Stufe a gas catalitiche

Le stufe a gas catalitiche sono dei prodotti ecologici e particolarmente economici. La produzione di calore avviene senza la presenza di fiamma viva, ma sfruttando un pannello catalizzatore. Tale struttura permette di creare calore tramite una reazione chimica tra il GPL e il pannello; questo tipo di reazione permette di ottenere un'elevatissima efficienza, molto prossima al 100%, senza produrre sostanze nocive e senza avere in casa delle fiamme libere. La maggior parte delle stufe a gas catalitiche sono munite di un rilevatore di anidride carbonica; la reazione che avviene al loro interno infatti produce acqua e CO2, un gas che può essere nocivo se presente in elevate quantità in un ambiente dove non c'è ricircolo d'aria. Quanto l'anidride carbonica supera un livello massimo, le stufe a gas interrompono l'immissione di GPL nel circuito, spegnendosi automaticamente.

Stufe a infrarossi

Le stufe a gas sono disponibili anche a infrarossi. Al loro interno sono presenti alcuni pannelli in ceramica su cui sono presenti dei metalli, che favoriscono l'inenscamento della reazione termica di ossidazione del GPL. Anche in questo caso non è presente alcun tipo di fiamma libera, che potrebbe rendere meno sicuro questo metodo di riscaldamento. Il calore fluisce nella stanza quasi totalmente per irraggiamento e le stufe a infrarossi possono avere dimensioni più contenute rispetto a quelle catalitiche. L'effetto è però molto simile, così come la resa; diversamente da quanto avviene nelle stufe catalitiche, la parte radiante della stufa assume una vivace colorazione quando è accesa. Anche queste apparecchiature sono dotate di valvole e sensori di sicurezza, per evitare che la stufa rimanga in funzione quando nell'ambiente sono presenti eccessive quantità di anidride carbonica.

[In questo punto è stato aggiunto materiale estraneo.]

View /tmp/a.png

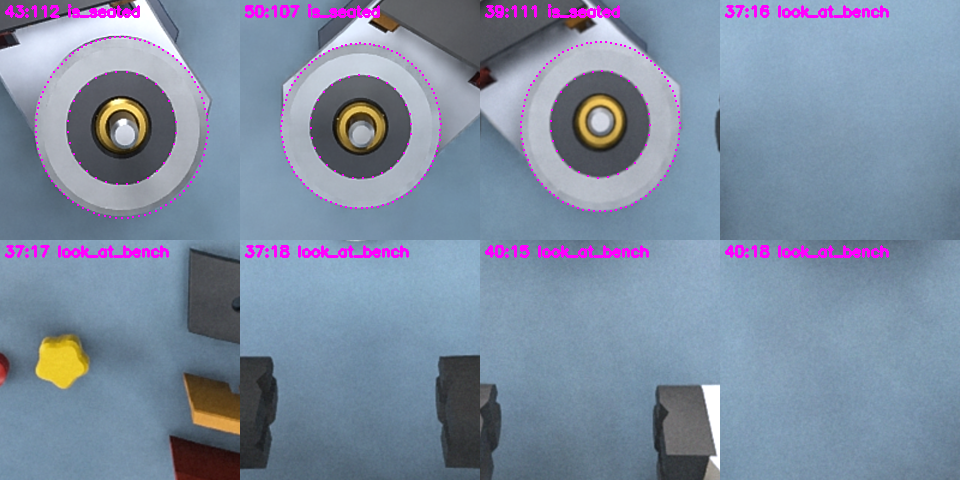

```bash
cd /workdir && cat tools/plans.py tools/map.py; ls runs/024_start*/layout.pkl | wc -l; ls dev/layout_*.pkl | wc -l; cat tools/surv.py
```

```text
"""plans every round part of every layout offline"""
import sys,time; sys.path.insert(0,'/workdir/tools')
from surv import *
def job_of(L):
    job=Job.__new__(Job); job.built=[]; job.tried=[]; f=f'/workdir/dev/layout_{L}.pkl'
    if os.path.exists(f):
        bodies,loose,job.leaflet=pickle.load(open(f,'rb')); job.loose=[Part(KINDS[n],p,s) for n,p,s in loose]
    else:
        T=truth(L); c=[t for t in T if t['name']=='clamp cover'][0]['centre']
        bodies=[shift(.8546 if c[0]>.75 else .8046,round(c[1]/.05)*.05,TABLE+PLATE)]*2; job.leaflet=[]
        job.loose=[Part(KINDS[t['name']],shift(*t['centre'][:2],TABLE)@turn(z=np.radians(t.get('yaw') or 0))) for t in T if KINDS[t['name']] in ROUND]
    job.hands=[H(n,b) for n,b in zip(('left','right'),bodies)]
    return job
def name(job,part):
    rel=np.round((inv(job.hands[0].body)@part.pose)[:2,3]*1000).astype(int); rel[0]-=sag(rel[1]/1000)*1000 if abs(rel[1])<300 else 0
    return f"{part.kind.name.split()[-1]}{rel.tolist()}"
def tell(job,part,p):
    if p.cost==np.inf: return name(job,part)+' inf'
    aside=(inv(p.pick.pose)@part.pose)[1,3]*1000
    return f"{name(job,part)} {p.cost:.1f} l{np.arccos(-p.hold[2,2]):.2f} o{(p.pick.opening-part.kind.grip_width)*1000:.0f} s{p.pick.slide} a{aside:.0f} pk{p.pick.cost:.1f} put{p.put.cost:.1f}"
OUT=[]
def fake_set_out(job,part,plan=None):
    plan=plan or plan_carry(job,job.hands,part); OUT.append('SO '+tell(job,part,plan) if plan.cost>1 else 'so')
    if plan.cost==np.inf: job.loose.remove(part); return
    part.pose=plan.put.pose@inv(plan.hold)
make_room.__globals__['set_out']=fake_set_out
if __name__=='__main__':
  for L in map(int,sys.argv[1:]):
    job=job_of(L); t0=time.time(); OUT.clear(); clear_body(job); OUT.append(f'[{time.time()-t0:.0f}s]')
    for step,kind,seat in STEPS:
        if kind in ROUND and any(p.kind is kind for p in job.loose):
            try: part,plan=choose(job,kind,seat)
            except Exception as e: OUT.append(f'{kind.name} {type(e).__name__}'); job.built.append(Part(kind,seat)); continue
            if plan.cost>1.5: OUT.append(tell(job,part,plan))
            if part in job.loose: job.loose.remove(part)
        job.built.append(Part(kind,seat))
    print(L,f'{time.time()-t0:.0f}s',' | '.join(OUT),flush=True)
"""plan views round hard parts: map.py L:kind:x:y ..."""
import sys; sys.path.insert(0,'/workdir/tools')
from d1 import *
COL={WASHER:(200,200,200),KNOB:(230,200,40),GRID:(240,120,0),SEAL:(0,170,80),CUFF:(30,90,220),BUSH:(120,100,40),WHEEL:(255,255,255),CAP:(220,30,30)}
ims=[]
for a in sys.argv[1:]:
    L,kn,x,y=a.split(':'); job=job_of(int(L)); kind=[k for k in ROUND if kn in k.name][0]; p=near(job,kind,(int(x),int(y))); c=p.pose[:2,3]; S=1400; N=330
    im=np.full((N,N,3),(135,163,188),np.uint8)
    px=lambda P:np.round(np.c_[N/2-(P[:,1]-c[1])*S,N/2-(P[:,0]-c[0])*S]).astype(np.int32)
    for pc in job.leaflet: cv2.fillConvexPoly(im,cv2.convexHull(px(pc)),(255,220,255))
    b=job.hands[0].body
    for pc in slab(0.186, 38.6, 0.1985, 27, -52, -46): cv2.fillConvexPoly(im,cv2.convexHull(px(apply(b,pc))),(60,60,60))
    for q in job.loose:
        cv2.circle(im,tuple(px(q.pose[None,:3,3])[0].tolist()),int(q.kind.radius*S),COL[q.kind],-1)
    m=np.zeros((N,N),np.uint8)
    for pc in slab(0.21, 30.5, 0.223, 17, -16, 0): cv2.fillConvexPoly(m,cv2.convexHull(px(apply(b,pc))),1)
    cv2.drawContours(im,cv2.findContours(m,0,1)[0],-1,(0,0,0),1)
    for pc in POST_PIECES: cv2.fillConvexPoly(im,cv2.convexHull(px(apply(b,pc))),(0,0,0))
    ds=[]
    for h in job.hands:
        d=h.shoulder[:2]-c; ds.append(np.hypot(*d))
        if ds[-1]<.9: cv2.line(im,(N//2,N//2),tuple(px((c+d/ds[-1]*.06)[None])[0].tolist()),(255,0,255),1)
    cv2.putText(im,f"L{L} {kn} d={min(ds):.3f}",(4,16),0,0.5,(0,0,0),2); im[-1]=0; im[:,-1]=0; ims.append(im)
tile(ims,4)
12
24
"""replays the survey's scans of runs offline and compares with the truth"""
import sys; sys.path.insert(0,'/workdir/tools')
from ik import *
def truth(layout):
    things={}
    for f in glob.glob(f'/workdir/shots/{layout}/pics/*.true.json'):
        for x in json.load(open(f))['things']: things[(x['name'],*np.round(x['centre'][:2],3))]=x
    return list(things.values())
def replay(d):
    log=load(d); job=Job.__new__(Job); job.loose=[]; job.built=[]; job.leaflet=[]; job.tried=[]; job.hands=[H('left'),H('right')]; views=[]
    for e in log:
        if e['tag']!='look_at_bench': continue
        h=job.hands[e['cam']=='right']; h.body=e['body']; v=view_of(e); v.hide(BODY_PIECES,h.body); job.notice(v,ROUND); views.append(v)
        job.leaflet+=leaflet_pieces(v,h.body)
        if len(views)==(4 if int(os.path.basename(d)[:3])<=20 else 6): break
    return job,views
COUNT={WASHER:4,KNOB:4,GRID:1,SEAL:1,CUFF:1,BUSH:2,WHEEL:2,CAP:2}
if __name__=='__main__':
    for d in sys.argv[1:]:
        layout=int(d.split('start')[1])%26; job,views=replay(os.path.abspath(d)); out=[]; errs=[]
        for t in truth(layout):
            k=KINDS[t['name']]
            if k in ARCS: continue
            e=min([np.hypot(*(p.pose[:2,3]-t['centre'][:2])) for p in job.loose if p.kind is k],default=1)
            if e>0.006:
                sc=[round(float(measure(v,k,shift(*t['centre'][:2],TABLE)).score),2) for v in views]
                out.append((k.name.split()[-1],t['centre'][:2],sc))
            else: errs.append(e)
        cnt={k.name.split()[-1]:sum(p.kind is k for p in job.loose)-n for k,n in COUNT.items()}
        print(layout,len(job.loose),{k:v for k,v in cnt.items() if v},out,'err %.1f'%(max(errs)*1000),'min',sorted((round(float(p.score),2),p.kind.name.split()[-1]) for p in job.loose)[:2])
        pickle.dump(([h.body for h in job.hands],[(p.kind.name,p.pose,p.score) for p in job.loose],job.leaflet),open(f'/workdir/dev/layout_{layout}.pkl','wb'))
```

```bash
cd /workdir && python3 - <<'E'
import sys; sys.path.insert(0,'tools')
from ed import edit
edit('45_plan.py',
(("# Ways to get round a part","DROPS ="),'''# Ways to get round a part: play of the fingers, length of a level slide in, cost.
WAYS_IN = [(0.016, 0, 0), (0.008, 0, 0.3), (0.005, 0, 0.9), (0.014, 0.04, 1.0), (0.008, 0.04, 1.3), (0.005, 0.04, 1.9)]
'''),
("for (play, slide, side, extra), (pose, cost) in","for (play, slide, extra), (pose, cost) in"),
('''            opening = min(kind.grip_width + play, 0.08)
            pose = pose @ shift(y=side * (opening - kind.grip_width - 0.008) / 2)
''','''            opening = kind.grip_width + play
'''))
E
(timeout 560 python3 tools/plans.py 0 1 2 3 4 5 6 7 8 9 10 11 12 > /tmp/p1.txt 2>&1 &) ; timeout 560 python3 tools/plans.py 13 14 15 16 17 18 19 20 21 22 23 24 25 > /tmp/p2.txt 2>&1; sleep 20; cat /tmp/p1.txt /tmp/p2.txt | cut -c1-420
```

Vantaggi delle stufe a gas

I vantaggi delle stufe a gas sono molteplici, anche se queste apparecchiature non sono particolarmente diffuse. L'utilizzo principale avviene nelle zone in cui non è disponibile una rete che fornisca gas metano; in caso contrario, è molto più conveniente avere una stufa a metano, da collegare alla rete tramite un tubo, evitando così di rimanere a corto di combustibile. Si tratta però di elementi per il riscaldamento molto efficienti, che permettono di riscaldare anche ambienti molto ampi: una singola stufa può arrivare a produrre calore sufficiente per il riscaldamento di un'abitaizone di 100-150 metri quadrati, con una minima spesa per il combustibile. Sono apparecchiature ecologiche, in quanto non producono polveri sottili o sostanze eccessivamente nocive nell'ambiente. Inoltre si tratta anche di apparecchiature economiche. Esistono dei modelli che si possono posizionare anche all'esterno, per riscaldare una zona circoscritta del terrazzo o del giardino; hanno una classica forma a fungo, che impedisce al calore di sfuggire verso l'alto.

Manutenzione stufe a gas

Per avere la certezza che una stufa a gas sia sempre funzionante e sicura è opportuno effettuare una regolare manutenzione di tutte le parti che la compongono. La maggior parte delle stufe a gas contiene al suo interno un filtro, che pulisce l'aria in entrata da eventuali particelle di sporco; tale filtro va mantenuto sempre pulito e, quando necessario, può essere anche sostituito. Se la stufa in questione è munita anche di una ventola per la distribuzione dell'aria, le pale dovranno essere periodicamente spolverate, per fare in modo che la polvere non si accumuli in modo eccessivo all'interno del ventilatore. Conviene anche mantenere puliti i sostegni della stufa e la struttura esterna, in modo che lo sporco, riscaldandosi, non si incolli in modo irreparabile alla struttura. Una stufa pulita è anche più efficiente.

Stufe a gas prezzi

Una delle principali peculiarità delle stufe a gas sta nel prezzo, che è in genere abbastanza contenuto. Una stufa a gas di piccole dimensioni può costare anche solo 150-200 euro, pur permettendo di riscaldare una stanza di medie dimensioni. Il mercato offre prodotti di varie dimensioni, e anche alcuni particolarmente decorativi e compatti, che si possono installare in qualsiasi ambiente della casa, senza che la loro presenza rovini l'estetica e la bellezza dell'arredo. I modelli più potenti, che permettono di riscaldare anche ambienti che raggiungono i 100 metri quadrati calpestabili possono costare anche 600-800 euro. Se si desidera avere in casa una stufa a gas di design, chiaramente il costo aumenta, fino a raggiungere e superare i 1.000 euro, per i modelli particolarmente belli e che permettono di riscaldare appartamenti molto ampi. Il combustibile ha un costo decisamente irrisorio, cosa che rende queste stufe molto interessanti, anche per una casa vacanze o come supplemento al classico impianto di riscaldamento domestico.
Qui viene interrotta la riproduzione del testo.